Transesterification of soybean oil using a novel heterogeneous base catalyst: Synthesis and characterization of Na-pumice catalyst, optimization of transesterification conditions, studies on reaction kinetics and catalyst reusability

The transesterification of soybean oil using sodium-loaded pumice (Na-pumice) catalyst synthesized through wet impregnation was investigated in this study. X-ray diffraction (XRD) spectroscopy, scanning electron microscopy with energy dispersive X-ray (SEM-EDX) spectroscopy, and Brunauer-Emmett-Teller (BET) surface analysis were used to characterize the prepared Na-pumice catalysts. Response surface methodology (RSM) based on the three-factor, three-level Box-Behnken Design was employed to optimize the transesterification reaction at constant temperature of 60 degrees C. The process variables were reaction time, methanol-to-oil molar ratio, and catalyst dosage while the fatty acid methyl ester (FAME) yield was the main response variable.
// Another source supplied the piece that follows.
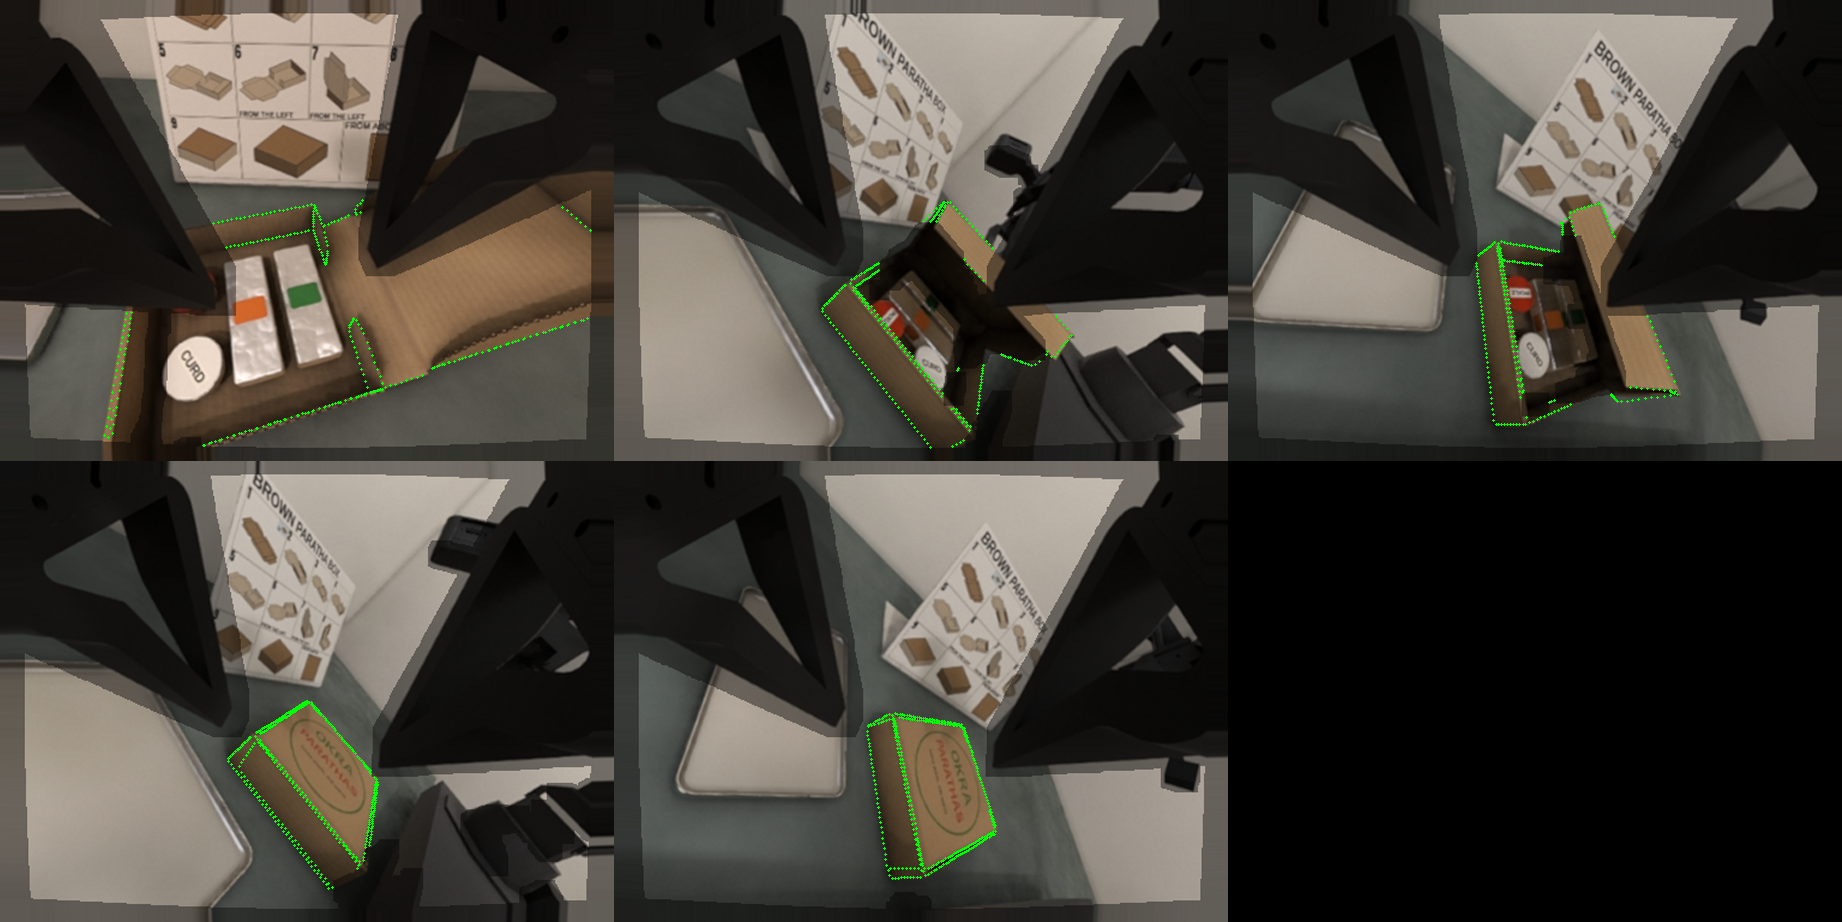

The optimum reaction conditions were X-1 (reaction time, h) = 2.75, X-2 (amount of catalyst, wt%) = 12.86, and X-3 (methanol/oil molar ratio) = 24: 1, with an actual FAME yield of> 99%. The kinetics of the transesterification process and the reusability of the catalyst were also investigated. Results showed that reaction kinetics at optimum conditions conformed to the pseudo-first order model with coefficient of determination and k values of 0.9862 and 0.0277 min(-1), respectively. More importantly, the washed catalyst maintained> 99% methyl ester yield even after three successive usage.